Weekly Wrap 1/24/11-1/28/11: S&P Downgrades Japan

Standard & Poor’s on Thursday downgraded Japan’s sovereign debt for the first time in nine years, citing a growing budget deficit and aging population. The move was seen by some as a shot across the bow to other developed nations with growing debt burdens. The ratings agency trimmed Japan’s sovereign debt rating by one notch to AA- from AA, saying that the country’s government lacked a “coherent strategy” to tackle government debt ratios that have risen faster than expected and could peak in the mid 2020s. Japan’s debt is already among the highest of all developed nations; government debt now totals almost 200 percent of the country’s annual gross domestic product (GDP) and more than twice that of the US. Japan’s debt in 2010 amounted to USD10.6 trillion. S&P analysts said that the Japanese economy has remained the same size in nominal terms as it was in 1992 while public debt has tripled.

Julian Jessop of Capital Economics told UK newspaper The Telegraph that Japan’s rising debt, “Is potentially a much bigger story than any default in Greece.” Japan is the world’s top creditor with USD3 trillion in net assets overseas. A hike in bond yields could force Japanese banks, pension funds and life insurers to repatriate large sums of these overseas assets to cover losses in their home market. Such an outcome could cause asset prices to fall worldwide.

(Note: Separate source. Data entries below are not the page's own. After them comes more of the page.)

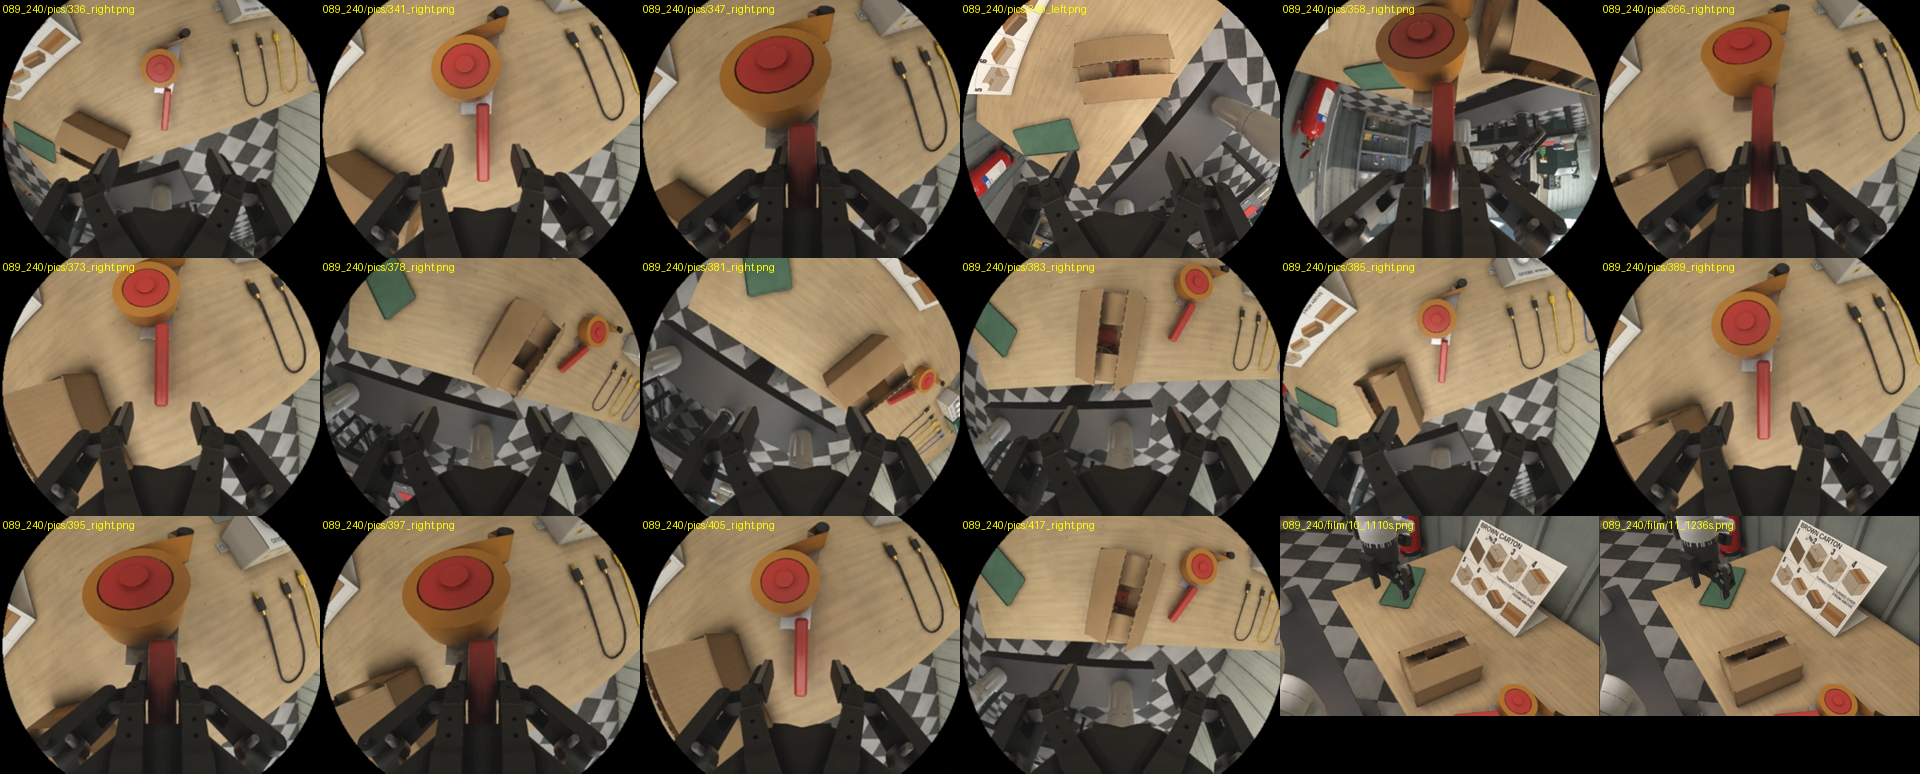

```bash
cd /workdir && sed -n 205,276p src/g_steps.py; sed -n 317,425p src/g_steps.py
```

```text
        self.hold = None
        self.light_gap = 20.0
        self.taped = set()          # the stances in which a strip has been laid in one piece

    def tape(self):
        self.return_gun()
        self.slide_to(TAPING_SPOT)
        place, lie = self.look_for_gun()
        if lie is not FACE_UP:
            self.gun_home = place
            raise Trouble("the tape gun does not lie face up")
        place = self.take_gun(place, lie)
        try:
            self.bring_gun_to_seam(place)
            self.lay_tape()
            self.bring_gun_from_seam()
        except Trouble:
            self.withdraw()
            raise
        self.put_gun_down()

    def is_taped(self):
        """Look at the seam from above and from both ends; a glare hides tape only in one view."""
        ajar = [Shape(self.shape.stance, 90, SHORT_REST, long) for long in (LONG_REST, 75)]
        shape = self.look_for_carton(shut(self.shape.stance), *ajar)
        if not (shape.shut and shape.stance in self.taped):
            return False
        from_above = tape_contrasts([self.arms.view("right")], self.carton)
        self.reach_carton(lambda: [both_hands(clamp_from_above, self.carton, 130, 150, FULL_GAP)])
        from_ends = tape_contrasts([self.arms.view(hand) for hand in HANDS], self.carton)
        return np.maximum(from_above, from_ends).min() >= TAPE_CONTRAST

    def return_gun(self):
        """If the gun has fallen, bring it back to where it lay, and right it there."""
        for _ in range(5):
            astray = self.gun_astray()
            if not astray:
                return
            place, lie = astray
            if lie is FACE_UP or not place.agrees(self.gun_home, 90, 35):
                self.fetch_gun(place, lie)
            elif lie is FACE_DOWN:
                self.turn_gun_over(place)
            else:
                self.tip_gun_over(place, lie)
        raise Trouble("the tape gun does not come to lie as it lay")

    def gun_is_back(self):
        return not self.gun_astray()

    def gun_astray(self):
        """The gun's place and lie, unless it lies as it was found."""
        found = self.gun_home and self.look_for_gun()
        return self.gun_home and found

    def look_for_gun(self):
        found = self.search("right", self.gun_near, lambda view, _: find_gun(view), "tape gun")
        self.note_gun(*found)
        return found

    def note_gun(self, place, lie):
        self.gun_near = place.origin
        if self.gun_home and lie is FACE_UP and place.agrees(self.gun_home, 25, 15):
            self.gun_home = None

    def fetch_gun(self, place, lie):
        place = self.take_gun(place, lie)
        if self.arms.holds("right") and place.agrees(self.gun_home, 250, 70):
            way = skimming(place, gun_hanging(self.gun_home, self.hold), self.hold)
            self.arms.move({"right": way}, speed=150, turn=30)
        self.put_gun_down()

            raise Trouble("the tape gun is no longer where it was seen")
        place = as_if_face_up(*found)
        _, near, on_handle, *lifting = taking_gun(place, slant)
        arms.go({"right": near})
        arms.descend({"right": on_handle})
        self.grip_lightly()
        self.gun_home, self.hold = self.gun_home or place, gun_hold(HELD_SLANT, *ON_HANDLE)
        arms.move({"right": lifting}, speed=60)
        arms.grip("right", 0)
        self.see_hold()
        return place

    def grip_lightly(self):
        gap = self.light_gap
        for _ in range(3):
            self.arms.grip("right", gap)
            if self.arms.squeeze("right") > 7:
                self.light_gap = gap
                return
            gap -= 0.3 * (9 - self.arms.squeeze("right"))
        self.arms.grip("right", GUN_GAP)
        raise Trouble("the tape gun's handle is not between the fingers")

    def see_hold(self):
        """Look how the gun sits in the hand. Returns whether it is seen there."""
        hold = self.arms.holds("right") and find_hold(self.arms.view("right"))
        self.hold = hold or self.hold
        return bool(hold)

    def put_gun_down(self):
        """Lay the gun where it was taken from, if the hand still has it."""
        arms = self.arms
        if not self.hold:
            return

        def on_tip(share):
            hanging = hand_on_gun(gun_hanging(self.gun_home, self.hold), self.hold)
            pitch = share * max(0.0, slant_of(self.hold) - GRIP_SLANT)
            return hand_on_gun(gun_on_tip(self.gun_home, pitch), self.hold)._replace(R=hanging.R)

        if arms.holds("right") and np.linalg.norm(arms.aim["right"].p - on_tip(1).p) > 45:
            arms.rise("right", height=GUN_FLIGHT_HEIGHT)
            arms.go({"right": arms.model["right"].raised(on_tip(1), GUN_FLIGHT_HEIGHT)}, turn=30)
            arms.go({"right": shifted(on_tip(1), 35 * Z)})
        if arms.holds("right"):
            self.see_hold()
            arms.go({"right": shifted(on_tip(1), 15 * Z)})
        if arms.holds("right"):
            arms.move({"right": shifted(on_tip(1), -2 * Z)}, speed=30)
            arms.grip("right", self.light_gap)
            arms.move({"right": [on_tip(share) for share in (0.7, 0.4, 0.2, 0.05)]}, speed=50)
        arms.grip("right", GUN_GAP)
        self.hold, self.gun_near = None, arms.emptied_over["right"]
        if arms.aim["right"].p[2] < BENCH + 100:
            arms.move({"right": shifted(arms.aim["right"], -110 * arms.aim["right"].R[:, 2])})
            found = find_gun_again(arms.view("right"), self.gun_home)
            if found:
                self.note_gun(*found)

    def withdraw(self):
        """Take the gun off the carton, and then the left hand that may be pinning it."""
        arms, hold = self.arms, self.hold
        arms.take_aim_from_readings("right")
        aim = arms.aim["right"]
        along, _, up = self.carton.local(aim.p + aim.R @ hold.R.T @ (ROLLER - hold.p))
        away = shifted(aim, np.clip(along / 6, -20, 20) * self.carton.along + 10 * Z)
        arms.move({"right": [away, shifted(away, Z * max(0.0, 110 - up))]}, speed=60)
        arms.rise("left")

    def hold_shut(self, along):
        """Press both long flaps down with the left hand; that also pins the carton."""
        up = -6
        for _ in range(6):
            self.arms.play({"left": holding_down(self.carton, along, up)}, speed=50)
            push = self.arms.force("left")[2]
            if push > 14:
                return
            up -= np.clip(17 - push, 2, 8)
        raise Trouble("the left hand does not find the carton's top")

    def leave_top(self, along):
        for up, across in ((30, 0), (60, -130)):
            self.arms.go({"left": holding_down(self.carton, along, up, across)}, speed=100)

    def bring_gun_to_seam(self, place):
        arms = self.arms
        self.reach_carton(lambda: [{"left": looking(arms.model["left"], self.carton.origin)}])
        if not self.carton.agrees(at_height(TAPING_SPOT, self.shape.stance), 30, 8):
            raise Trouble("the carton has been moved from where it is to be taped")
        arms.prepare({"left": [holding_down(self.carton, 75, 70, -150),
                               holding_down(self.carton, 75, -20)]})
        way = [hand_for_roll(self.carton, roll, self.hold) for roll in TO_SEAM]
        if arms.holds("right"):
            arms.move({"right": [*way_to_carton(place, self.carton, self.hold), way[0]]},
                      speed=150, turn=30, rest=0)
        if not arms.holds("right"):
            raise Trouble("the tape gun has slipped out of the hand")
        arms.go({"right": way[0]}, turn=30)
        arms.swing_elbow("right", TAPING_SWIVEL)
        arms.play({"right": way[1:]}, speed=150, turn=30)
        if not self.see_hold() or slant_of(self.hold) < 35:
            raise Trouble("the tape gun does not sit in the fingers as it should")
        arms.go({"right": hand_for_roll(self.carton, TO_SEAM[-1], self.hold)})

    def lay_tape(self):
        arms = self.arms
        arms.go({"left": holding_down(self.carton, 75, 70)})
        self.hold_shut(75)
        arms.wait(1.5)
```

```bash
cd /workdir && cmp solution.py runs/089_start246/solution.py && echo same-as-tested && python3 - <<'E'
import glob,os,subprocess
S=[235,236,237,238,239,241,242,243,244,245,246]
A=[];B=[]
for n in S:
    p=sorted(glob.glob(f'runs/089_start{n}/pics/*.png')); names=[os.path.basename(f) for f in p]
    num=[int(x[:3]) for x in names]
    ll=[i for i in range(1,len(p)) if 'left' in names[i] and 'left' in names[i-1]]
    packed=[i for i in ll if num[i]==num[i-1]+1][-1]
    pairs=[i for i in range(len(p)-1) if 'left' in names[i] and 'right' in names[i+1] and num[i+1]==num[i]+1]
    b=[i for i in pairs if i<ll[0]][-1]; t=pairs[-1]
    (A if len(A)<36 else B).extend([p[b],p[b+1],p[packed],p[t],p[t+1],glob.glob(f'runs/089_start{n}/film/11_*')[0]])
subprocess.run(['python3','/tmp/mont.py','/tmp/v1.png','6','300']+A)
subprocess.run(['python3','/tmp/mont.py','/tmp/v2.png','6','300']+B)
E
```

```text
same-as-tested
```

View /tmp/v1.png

S&P analysts have previously said that the US’ top AAA rating could be reevaluated should deficits continue to rise. However the ratings agency’s managing director and chairman of the sovereign rating committee, John Chambers, told Dow Jones Newswires that the US is in a more favorable position than Japan. Government debt levels in the US are much lower than those in Japan and the dollar remains the world’s No. 1 reserve currency.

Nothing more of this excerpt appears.